Выехали на Рублевское шоссе, и вот мы уже на Кутузовском проспекте. Не задерживаясь, проскакиваем перекрестки. Машины едут быстро, на мой взгляд, неприлично быстро для похоронной процессии. Вот и мост. Здесь нет левого поворота, но за мостом специально по этому случаю стоял регулировщик. Четко выброшенный влево жезл остановил движение, и мы беспрепятственно и неожиданно для меня свернули на набережную. Значит, по Садовому кольцу мы не поедем. Очевидно, нас не хотели пускать по людным улицам.
Подъехали к Новодевичьему. Вокруг оцепление, войска, а за оцеплением группы людей. Свернули в ворота. Тогда кладбище было открыто для посещений. Поэтому в глаза сразу бросилось необычное объявление: "Сегодня кладбище закрыто. Санитарный день". Мы проехали внутрь, а остальные машины остановились у входа. Миновали центральную площадку, где всегда стояли деревянная трибуна и постамент для гроба. Сегодня там ничего не было, их предусмотрительно убрали.
Как вспоминает Виталий Петрович Курильчик, работавший в то время заместителем начальника управления бытового и коммунального обслуживания Мосгорисполкома, в чьем ведении находились и кладбища, волнения у начальства по поводу возможного митинга на кладбище начались еще накануне, в воскресенье. Его разыскал дома какой-то работник ЦК, чтобы осведомиться, есть ли трибуна на кладбище. Узнав, что трибуна установлена на ритуальной площади, приказал ее убрать - на случай стихийного митинга. Виталий Петрович резонно возразил, что ни присутствие, ни отсутствие трибуны погоды не сделает, и со своей стороны предложил объявить на кладбище санитарный день. Трибуну, правда, он убрал. Курильчик отметил и грубое нарушение общепринятого ритуала похорон: машина не должна была въезжать на территорию кладбища.
Видимо, в тот день устроителям было не до приличий. Доехав до упора, мы остановились: дальше вела узенькая дорожка, машине не проехать, и последние несколько десятков метров гроб несли на руках мои друзья: Юра Дедов, Юра Гаврилов, Володя Модестов, Петя Кримерман и многие другие.
Пока гроб устанавливали у могилы на металлическую подставку, я поспешил к воротам - надо было всех пропустить. Еще не раз я бегал к воротам, пропуская своих и всех тех, кому удалось пробраться через многочисленные кордоны.

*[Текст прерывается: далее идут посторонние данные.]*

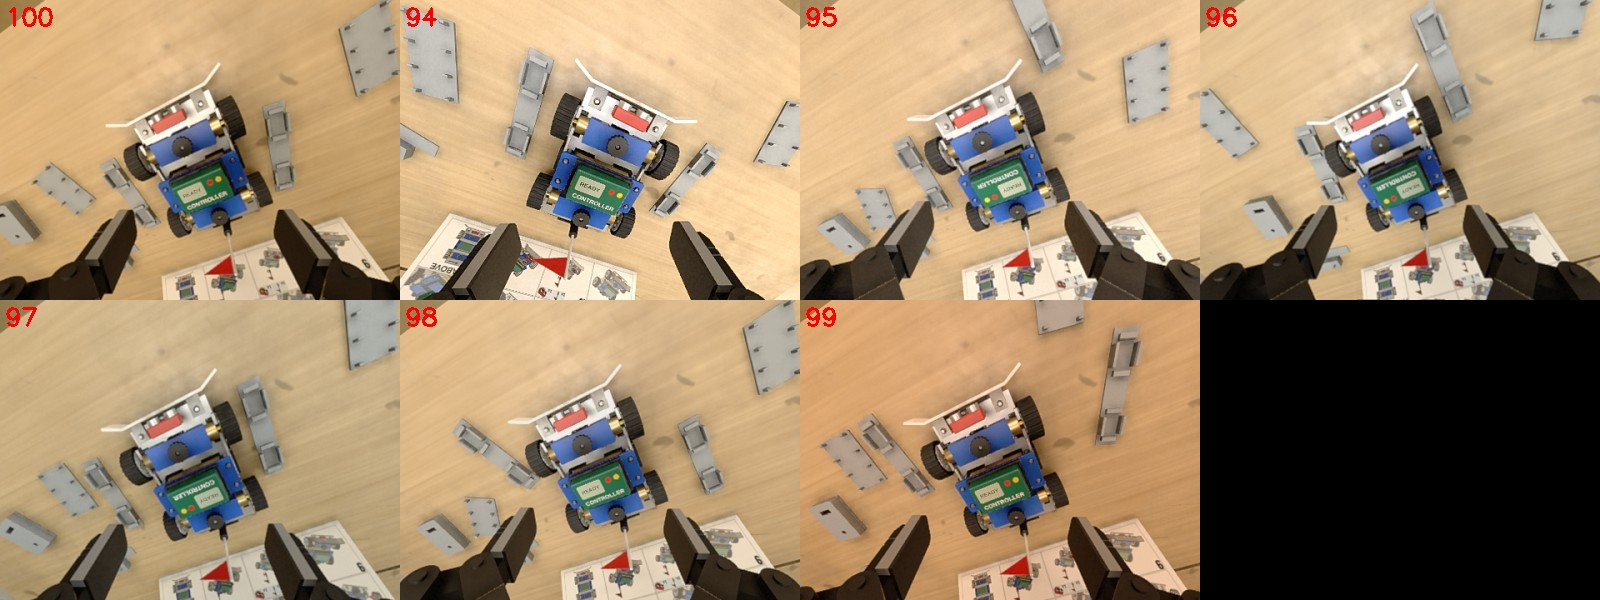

Все было предусмотрено. Ближайшие станции метро не выпускали пассажиров, городской транспорт, шедший к кладбищу, не работал. Сотрудники КГБ и милиция придирчиво проверяли документы, и надо было проявить чудеса настойчивости и изобретательности, чтобы прорваться. Какой-то учитель привел к кладбищу отряд пионеров со знаменем. Разгонять их было поздно, и пионеров затолкали за военный автобус. Петю Якира* попросту препроводили в отделение милиции. Были и другие прискорбные случаи, о которых мы узнали много позже.
Спустя много лет я узнал, что приходил проститься с отцом Андрей Дмитриевич Сахаров. Охрана не посмела его задержать, а вот сопровождавших его единомышленников на кладбище не пропустили. Как впоследствии рассказывала мне Юлия Вишневская*, она была в этой группе, они бегали вокруг высоченной каменной ограды кладбища, пытаясь хоть что-то разузнать, что-то увидеть, но тщетно.
Каждого, проникшего к воротам и на территорию, не скрываясь, фотографировали сотрудники органов в штатском. Их было в избытке.